Ahora me avergüenzo un poco de ese sentimiento pues me resulta peligrosamente psicótico, pero era esa la realidad, aunque una minoría importante por dirigente, no quisiera prestarle atención y resultara beneficiándose de ello. Pienso a veces en unas palabras que Carlos Mayolo tal vez diría muchas veces  “…a mí me entregaron un país destrozado, yo me crié entre cadáveres…” Sin descartar que la frase pueda tener innumerable variedad de contenidos metafóricos, yo podría decir lo mismo, y hasta un poco más si se descarta por un instante la reflexión de la metáfora. Ya que los caminos solían ser estrechos en algunos tramos, pasaba por encima de ellos rumbo a la escuela o al ir a visitar a mi mejor amigo para cumplir con la cita, tácita, de cazar algunas lagartijas (vivas, pues de alguna manera tuvimos, en medio de tanta sangre empolvada, una suerte de conciencia ecológica). Y sin embargo, los dos estaríamos registrando hechos completamente distintos, casi ajenos entre sí, como los hermanos míticos de tanta antigüedad violentada de sentido. Los dioscuros Cástor y Pólux.

Una vez, estando de paso por Bogotá fría y lluviosa, y como acostumbrara caminarla a campo traviesa siempre que la visitaba, me aventuré por sinuosos pasajes de gastada arquitectura, los cuales encontraba mientras la contingencia de las calles me iba proporcionando esquinas, embocaduras y muros arqueados, fue por la fecha del Festival de Teatro, yo había salido de uno de los conversatorios con el ánimo cargado de una agradable borrachera cognitiva. Después de vagabundear un buen rato vacilé mi ruta por los alrededores donde me estaba alojando, el apartamento de una amiga en el que solía quedarme y que por esos días hacía maletas para ir a vivir en algún lugar de las costas del Brasil. Creí en ese momento que si mi orientación era correcta, al tomar determinada calle desembocaría, tarde o temprano en el conjunto donde me esperaba Valeria. Habíamos acordado encontrarnos hacia el atardecer para despedir el apartamento y emborracharnos.

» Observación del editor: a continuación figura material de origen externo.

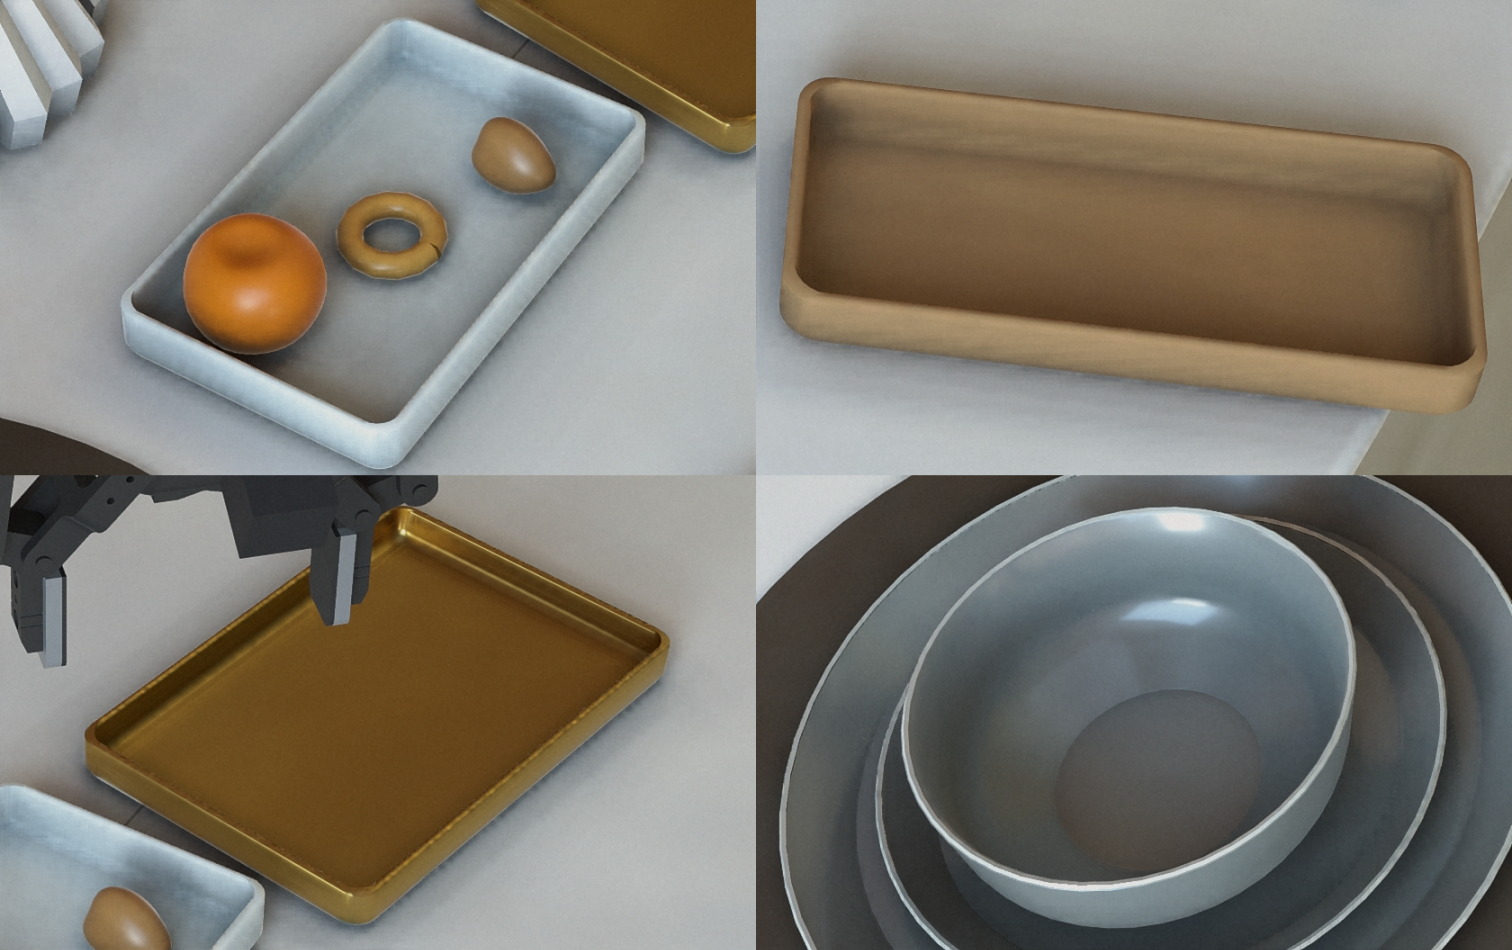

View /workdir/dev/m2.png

Aunque no me había acostumbrado a un ritual que podía resultarme con facilidad ajenamente melancólico, disfrutaba específicamente algunas consecuencias muy placenteras. Ya de niño había tenido oportunidad de presenciar los linchamientos del tiempo-espacio en primera fila, como en una especie de teatro participativo. Para ser preciso había presenciado también otros tipos de linchamiento, conocía de cerca la imagen de una multitud airada bajo la complicidad del anonimato, la noche y los mechones de petróleo. Así que siempre me encontraba disponible cuando alguna de las muchachas (designación de confianza y cariño que aún utilizo para con las que ocuparon un lugar en mi adolescencia) decidía que era hora de abandonar un lugar y buscar nuevos horizontes.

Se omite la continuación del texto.